È possibile che un soggetto si trovi ad essere proprietario (o comproprietario, ad esempio in caso di successione ereditaria) di uno o più immobili (case o terreni) che non generino alcun profitto, bensì solo costi ed oneri tributari.

Basti pensare al caso di un terreno incolto, inutilizzato e difficile da alienare o locare a terzi, che richieda ingenti spese di gestione, manutenzione o bonifica.

In casi simili, il proprietario o comproprietario non trae alcun beneficio dalla proprietà bene e, al contrario, è soggetto a oneri fiscali e obblighi di conservazione.

Esiste un modo, diverso dalla vendita, per “disfarsi” di un bene immobile non più desiderato?

L’unica strada possibile è quella della rinuncia o abdicazione della proprietà, una fattispecie non espressamente prevista dal codice civile, ma ritenuta legittima – seppur con alcuni limiti – alla luce dell’interpretazione dei principi generali dell’ordinamento.

Innanzitutto occorre scindere due distinte ipotesi: il caso in cui il bene abbia un unico proprietario ed il caso in cui vi siano più comproprietari.

Nella prima ipotesi, in caso di rinuncia alla proprietà, il bene immobile entrerà a far parte del patrimonio dello Stato, sulla scorta di quanto stabilito dall’art. 827 c.c., che prevede l’automatica titolarità in capo allo Stato dei beni immobili privi di un proprietario.

L’atto di abdicazione dovrà essere stipulato avanti ad un notaio e trascritto nei pubblici registri immobiliari, previo versamento di un’imposta di registro pari all’8%.

Nella seconda ipotesi (bene in comproprietà), invece, la rinuncia da parte di un comproprietario produrrà un effetto diverso, ossia quello dell’automatico accrescimento delle quote degli altri contitolari dell’immobile (senza che questi possano opporvisi).

Anche in questo caso, l’atto dovrà essere stipulato avanti ad un notaio e sarà trascritto, nonché soggetto ad un’imposta di importo variabile.

È sempre possibile procedere con la rinuncia?

La risposta è negativa: in primo luogo, occorre sapere che, per espressa previsione dell’art. 1118 codice civile è vietata la rinuncia alla comproprietà sulle parti comuni dello stabile condominiale (e ciò per l’evidente ragione logica di evitare che un soggetto possa liberarsi delle spese condominiali incrementando quelle degli altri inquilini).

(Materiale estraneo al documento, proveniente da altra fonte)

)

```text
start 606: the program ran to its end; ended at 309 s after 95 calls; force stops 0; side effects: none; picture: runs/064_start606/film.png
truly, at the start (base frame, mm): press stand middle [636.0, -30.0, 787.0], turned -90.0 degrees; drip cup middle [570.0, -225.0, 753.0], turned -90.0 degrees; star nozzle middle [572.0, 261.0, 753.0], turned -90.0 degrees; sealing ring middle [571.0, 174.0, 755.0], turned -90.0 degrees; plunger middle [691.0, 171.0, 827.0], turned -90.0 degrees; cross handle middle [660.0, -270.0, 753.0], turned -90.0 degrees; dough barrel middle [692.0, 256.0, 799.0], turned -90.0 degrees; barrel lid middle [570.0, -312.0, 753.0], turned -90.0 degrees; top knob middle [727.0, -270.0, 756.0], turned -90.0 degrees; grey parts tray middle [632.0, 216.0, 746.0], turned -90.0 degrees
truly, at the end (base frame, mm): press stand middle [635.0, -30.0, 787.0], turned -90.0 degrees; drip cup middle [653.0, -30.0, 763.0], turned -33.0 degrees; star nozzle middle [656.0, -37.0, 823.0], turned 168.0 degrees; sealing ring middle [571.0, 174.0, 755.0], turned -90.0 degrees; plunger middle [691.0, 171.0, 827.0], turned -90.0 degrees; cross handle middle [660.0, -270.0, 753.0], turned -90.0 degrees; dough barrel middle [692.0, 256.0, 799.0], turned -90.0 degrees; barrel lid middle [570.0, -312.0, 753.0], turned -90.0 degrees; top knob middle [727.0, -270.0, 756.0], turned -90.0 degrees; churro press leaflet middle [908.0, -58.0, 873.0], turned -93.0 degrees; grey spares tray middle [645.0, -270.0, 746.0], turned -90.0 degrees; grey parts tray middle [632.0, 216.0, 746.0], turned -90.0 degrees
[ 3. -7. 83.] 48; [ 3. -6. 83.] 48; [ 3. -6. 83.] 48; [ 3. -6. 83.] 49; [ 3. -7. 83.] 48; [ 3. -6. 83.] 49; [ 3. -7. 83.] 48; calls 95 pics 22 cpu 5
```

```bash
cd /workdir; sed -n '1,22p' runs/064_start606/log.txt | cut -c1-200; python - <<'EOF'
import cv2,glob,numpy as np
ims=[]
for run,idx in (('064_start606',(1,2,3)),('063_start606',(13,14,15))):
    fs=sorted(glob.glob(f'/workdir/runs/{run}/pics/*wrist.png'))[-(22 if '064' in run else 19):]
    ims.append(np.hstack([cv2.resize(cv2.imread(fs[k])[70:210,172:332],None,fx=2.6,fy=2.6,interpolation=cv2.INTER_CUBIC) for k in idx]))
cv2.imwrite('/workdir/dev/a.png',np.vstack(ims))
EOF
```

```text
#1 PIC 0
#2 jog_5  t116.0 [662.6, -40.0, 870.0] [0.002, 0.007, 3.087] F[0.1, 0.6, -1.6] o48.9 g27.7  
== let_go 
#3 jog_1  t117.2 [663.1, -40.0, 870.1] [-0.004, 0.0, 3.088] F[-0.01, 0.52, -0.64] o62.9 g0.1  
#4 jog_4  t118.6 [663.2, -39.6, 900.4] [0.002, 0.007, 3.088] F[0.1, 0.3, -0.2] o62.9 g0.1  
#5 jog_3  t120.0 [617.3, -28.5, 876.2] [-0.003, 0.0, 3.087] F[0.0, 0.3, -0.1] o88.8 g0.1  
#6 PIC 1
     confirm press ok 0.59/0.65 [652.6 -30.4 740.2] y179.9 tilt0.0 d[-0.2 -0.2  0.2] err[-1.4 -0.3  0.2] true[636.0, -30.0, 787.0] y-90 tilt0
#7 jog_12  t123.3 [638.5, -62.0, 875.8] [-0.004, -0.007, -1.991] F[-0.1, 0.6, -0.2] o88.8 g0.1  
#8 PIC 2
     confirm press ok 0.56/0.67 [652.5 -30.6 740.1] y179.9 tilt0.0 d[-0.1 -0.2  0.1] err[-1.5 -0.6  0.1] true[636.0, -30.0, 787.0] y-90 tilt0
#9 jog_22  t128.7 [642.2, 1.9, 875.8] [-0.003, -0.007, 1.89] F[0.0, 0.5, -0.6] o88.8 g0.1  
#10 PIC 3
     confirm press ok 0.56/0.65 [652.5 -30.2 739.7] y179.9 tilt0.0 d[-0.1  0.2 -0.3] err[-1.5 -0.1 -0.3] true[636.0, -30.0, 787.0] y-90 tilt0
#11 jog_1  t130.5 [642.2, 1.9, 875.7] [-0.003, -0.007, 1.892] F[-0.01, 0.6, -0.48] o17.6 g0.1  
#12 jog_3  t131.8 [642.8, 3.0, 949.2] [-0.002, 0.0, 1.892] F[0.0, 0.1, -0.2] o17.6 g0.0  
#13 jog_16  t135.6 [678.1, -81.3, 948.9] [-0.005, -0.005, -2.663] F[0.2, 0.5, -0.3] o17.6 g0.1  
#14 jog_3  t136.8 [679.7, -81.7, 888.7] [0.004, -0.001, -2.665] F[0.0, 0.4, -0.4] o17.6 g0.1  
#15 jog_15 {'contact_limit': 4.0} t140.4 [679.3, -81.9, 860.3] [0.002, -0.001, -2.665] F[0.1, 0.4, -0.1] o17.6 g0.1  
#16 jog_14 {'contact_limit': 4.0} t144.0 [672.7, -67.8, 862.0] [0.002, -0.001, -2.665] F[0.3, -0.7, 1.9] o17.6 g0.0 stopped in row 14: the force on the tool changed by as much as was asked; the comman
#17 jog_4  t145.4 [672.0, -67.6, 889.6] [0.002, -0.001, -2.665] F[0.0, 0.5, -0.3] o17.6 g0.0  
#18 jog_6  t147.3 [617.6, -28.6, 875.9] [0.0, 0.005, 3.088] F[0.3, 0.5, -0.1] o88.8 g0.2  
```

In linea generale, poi, secondo la giurisprudenza e l’Avvocatura Generale dello Stato, la rinuncia alla proprietà di un bene immobile è nulla qualora essa venga posta in essere al solo egoistico scopo di riversare sullo Stato (o su terzi) i costi di bonifica, manutenzione e/o demolizione dell’immobile stesso (ad esempio nel caso di terreni che presentino problemi di dissesto idrogeologico; terreni inquinati da bonificare, o edifici pericolanti da demolire).

In tal caso può essere riconosciuto il carattere elusivo/fraudolento dell’atto di rinuncia, che sarà, pertanto, suscettibile di dichiarazione di nullità, previo esperimento di un’azione giudiziale di accertamento, su iniziativa dei soggetti interessati (lo Stato o gli altri comproprietari).

L’intento elusivo e/o fraudolento non è, invece, ravvisabile nel caso di un terreno o di un edificio improduttivo che non presenti oneri particolarmente gravosi a carico del proprietario, oppure nell’ipotesi in cui le ragioni della rinuncia non siano esclusivamente legate all’elusione delle spese.